It is said that proof was not made of the facts which would justify the making of an assignment under the insolvent law. The defendant should not now prevail on this point, for the reason that he may fairly be said to have waived any such objection when, upon the assignment being offered in evidence, he made objection to it solely on the ground that it “was executed out of this state'.
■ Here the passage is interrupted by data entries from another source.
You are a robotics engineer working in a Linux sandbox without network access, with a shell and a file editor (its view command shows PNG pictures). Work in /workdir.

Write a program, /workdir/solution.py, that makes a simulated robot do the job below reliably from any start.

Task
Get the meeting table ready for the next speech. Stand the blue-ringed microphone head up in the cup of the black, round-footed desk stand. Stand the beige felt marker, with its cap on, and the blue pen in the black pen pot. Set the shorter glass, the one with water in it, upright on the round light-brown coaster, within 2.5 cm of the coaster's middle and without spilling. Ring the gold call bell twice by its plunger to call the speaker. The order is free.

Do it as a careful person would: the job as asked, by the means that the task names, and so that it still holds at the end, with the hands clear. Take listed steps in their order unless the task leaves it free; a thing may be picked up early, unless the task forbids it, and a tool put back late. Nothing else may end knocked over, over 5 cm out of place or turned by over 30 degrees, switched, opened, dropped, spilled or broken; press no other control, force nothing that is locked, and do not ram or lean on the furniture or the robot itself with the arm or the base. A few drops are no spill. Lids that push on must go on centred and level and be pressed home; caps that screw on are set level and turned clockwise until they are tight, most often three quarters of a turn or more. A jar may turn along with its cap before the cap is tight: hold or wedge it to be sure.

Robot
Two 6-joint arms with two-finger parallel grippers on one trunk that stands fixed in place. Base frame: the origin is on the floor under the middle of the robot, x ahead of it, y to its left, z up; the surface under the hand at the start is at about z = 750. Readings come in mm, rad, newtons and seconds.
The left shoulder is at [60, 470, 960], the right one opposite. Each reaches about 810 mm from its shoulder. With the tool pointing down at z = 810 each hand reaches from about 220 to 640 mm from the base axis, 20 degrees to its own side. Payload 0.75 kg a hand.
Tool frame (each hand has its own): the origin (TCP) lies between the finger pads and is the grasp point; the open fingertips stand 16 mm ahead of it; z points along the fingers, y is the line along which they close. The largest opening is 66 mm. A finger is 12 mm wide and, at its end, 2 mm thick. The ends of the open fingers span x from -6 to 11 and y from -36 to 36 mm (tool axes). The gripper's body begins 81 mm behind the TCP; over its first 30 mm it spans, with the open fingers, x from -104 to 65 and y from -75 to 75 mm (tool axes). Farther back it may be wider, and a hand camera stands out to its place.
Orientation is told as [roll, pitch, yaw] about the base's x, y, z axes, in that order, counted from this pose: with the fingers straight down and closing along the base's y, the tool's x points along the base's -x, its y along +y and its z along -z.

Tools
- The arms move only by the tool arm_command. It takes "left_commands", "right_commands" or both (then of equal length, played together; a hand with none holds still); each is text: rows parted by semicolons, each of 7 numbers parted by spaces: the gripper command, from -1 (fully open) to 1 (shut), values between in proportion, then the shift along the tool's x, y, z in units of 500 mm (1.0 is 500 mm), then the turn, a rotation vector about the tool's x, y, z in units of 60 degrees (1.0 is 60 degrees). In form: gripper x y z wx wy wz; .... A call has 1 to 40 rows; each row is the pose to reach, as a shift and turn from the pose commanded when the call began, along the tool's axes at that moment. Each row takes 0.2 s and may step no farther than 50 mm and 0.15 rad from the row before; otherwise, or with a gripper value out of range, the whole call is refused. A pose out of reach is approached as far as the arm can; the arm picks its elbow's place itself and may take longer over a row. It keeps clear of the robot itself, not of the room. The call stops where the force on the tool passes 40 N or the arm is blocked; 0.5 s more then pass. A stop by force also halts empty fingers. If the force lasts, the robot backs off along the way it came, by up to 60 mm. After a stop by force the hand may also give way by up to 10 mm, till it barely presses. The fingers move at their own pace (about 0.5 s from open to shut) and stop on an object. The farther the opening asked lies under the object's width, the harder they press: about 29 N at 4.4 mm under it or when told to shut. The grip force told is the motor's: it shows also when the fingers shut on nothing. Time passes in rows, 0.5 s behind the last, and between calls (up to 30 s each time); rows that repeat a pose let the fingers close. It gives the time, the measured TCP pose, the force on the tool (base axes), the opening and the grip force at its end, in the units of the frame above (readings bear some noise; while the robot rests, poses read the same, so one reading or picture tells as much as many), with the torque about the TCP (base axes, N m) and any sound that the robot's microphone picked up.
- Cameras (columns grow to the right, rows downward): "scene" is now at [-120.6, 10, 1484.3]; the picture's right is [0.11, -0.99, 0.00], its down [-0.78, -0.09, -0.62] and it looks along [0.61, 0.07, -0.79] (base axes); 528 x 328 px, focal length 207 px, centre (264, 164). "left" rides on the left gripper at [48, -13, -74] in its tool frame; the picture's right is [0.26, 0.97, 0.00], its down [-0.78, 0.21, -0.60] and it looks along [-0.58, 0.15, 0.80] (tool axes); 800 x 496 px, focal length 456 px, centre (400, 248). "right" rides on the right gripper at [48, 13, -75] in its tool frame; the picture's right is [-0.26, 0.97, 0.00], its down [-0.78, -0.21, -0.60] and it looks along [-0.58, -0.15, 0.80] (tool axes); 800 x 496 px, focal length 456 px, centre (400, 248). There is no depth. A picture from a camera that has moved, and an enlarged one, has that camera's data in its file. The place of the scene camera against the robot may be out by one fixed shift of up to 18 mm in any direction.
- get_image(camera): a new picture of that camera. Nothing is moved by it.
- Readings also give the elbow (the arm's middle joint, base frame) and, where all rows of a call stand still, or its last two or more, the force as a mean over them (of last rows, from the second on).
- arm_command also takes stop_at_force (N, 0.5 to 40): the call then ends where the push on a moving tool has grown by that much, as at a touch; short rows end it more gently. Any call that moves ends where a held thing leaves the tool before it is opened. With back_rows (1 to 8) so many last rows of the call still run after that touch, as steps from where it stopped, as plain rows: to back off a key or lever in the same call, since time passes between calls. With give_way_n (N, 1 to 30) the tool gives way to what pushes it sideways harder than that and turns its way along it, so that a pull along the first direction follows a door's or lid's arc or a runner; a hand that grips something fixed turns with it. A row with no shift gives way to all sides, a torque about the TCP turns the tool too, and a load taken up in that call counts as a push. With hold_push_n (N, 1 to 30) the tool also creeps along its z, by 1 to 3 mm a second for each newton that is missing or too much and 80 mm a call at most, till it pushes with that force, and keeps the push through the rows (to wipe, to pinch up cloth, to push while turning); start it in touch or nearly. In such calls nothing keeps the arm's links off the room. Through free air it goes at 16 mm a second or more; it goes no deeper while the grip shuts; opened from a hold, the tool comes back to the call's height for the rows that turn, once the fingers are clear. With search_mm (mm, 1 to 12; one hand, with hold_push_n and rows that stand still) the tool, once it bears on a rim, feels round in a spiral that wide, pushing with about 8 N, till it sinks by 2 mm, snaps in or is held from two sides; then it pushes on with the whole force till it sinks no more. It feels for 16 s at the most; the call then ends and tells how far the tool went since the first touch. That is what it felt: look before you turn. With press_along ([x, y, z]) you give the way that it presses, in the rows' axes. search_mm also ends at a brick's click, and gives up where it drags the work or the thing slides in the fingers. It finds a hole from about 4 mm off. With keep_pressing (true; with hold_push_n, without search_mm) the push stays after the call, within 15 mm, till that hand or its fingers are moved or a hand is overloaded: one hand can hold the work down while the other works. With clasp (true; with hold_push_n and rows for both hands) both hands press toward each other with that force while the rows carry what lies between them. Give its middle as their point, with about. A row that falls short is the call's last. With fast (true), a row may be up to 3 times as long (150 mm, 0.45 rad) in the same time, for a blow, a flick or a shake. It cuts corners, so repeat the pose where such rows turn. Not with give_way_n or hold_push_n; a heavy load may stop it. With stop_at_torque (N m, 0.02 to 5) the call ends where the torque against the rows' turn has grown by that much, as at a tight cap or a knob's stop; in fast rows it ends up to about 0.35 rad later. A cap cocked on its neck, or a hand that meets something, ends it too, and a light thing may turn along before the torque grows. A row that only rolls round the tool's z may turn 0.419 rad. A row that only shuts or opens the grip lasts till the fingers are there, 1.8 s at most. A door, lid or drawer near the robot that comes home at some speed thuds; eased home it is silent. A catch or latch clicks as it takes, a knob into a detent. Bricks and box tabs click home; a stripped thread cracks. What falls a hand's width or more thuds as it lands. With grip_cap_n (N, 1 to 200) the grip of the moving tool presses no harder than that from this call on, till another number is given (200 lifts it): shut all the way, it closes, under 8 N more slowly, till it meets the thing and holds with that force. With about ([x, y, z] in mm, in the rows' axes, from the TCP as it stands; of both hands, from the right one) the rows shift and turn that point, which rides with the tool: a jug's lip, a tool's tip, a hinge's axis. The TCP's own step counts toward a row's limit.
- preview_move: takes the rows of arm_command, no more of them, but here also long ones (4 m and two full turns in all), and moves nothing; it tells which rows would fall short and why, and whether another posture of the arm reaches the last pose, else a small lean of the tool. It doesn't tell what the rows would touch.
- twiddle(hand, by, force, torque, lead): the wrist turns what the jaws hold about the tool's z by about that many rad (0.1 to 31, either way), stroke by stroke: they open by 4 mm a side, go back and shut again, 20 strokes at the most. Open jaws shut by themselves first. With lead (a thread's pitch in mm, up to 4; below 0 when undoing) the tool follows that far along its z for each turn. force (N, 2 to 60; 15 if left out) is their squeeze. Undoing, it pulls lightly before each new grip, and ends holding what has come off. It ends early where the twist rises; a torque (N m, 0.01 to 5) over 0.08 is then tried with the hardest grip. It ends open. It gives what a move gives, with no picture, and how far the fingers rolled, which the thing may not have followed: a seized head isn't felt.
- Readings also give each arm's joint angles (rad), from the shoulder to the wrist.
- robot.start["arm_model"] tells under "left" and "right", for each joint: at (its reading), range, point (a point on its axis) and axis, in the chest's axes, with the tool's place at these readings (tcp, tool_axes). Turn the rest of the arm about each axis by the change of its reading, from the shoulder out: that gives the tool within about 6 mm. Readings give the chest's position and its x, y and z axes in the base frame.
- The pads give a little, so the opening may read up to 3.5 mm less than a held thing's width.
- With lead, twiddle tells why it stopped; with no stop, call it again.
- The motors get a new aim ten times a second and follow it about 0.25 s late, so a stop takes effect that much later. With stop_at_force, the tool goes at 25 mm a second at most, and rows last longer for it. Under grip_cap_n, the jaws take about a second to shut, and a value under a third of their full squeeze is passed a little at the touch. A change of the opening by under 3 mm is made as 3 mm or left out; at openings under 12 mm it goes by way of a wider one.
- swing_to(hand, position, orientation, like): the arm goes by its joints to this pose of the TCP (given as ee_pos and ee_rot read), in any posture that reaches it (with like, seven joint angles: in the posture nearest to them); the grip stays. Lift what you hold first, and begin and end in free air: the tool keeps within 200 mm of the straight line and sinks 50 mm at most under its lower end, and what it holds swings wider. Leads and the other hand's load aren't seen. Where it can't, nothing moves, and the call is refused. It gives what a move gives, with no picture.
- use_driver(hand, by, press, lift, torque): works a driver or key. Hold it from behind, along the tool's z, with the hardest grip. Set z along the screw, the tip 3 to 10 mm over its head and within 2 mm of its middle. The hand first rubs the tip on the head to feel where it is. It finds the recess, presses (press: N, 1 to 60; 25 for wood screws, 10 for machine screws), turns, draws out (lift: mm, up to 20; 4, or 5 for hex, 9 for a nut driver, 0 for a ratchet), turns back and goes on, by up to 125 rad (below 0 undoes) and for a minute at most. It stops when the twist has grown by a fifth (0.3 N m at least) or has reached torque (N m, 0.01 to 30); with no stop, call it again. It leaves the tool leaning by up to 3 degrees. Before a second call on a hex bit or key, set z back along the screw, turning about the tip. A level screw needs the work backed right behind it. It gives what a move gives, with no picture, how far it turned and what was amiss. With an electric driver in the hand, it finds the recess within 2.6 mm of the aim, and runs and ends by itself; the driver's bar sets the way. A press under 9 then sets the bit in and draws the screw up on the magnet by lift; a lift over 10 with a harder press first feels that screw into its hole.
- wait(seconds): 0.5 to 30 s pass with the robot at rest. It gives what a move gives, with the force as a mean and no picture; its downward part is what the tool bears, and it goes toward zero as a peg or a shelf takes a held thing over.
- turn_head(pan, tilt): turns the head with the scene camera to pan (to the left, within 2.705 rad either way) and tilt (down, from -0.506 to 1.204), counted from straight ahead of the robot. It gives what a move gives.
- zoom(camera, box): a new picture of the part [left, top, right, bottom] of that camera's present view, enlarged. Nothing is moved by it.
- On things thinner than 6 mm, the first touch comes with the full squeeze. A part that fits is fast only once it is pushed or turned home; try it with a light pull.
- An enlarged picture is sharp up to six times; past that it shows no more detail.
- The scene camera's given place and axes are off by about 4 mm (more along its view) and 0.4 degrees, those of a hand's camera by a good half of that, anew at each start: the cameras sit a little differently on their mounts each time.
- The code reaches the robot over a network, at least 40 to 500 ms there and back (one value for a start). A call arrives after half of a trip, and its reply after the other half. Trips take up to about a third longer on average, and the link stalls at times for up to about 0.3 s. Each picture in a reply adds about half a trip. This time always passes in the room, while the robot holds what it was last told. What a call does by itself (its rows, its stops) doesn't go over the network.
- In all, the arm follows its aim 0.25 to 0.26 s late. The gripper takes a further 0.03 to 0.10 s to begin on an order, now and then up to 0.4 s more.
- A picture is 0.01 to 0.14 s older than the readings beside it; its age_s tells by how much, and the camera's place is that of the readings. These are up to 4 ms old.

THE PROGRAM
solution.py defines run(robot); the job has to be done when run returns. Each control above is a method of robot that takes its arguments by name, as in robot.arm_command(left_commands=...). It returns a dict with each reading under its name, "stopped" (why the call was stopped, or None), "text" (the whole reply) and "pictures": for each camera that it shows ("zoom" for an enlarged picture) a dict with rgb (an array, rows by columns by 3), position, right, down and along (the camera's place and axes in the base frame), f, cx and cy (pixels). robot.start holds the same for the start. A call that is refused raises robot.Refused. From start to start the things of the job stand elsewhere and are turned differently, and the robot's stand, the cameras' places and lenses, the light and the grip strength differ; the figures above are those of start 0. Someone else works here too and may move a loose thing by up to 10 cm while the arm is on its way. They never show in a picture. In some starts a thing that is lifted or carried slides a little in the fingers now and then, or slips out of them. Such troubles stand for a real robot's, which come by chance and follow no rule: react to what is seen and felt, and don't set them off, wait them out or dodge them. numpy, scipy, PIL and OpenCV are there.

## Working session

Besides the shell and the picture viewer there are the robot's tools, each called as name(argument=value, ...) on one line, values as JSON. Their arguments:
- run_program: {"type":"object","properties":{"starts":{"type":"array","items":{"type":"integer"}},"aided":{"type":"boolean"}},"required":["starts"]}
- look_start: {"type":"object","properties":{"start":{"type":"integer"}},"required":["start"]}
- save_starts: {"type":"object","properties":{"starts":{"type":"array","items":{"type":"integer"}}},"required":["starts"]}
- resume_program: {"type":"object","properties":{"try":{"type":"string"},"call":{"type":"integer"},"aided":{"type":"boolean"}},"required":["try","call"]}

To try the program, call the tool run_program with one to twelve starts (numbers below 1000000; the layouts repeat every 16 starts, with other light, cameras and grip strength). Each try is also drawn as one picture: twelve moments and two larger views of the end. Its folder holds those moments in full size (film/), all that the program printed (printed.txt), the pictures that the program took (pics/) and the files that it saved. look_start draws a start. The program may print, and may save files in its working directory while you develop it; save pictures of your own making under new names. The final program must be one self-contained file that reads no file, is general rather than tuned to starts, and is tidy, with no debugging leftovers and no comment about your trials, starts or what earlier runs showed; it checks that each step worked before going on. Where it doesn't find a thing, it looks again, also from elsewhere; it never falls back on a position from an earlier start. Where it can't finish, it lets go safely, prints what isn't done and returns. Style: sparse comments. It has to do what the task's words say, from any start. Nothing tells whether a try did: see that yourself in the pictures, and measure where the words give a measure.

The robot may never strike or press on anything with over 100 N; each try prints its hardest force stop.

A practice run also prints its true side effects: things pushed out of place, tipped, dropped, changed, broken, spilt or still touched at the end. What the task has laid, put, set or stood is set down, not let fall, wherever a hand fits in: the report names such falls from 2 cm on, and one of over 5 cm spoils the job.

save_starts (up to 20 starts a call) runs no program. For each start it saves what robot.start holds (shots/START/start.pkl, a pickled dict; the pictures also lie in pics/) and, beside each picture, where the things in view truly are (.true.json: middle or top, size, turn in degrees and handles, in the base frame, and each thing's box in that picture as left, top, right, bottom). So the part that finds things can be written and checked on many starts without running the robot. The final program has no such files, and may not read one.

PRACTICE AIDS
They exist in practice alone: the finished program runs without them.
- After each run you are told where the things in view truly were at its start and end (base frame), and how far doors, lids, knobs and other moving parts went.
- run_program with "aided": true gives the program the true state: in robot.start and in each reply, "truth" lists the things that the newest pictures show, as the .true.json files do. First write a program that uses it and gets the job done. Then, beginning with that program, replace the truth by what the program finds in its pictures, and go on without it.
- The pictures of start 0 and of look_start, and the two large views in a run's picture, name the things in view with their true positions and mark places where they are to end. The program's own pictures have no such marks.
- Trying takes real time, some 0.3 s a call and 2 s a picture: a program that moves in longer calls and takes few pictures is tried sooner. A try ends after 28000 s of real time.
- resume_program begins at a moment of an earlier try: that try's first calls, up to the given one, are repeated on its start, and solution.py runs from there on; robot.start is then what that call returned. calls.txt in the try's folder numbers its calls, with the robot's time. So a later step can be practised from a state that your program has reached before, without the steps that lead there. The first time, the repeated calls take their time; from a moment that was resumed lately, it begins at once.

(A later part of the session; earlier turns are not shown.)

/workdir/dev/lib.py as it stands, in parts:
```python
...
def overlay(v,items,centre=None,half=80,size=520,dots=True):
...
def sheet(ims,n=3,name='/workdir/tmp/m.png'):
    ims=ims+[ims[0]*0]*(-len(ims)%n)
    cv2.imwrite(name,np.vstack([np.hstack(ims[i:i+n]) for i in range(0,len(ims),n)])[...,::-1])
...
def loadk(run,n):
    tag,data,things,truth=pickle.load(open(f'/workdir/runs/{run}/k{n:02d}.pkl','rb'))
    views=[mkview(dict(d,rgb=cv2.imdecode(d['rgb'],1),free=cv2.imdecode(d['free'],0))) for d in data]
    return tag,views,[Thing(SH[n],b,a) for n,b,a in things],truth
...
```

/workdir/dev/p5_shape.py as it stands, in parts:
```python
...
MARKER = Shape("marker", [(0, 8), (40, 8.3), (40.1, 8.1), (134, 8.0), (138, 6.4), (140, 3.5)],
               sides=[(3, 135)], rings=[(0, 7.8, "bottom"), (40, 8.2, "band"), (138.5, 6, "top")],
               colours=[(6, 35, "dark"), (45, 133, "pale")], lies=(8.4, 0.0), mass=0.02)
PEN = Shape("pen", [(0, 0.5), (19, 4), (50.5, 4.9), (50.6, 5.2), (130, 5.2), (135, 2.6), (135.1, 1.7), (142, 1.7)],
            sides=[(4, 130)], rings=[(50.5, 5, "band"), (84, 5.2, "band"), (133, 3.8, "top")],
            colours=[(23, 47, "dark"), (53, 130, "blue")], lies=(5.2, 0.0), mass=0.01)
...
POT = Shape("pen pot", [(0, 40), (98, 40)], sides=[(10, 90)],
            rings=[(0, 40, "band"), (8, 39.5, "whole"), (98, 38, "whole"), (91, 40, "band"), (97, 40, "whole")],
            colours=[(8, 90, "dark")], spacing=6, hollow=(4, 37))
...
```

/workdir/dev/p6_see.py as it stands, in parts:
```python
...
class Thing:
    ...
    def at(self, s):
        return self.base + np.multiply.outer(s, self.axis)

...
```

It is claimed that the general charge of the court relating to . the validity and effect of the mortgage above referred to was erroneous. Even if this were true, it could not avail the appellant, for no exceptions were taken. In this connection, however, we will say that the case justified the court in instructing the jury upon this subject. Even though the pleadings did not make an issue as to the validity of the mortgage, it was tried as an. issue in the case, evidence being received going to show that the parties to the mortgage contemplated that the mortgagor should sell the property without accounting for the proceeds to the mortgagee. See Horton v. Williams, 21 Minn. 187. *141While an objection was interposed to the reception of evidence, the ruling upon the objection is not assigned as error, and must be deemed to have been abandoned. This issue being in the case, the court did not err in refusing to give requested instructions which involve an assumption of the validity of the chattel mortgage. It may be added that an appellant is not entitled to have assignments of error passed upon when he has not included them as points relied upon in his brief.

Judgment affirmed.

Mitchell, J., took no part in this decision.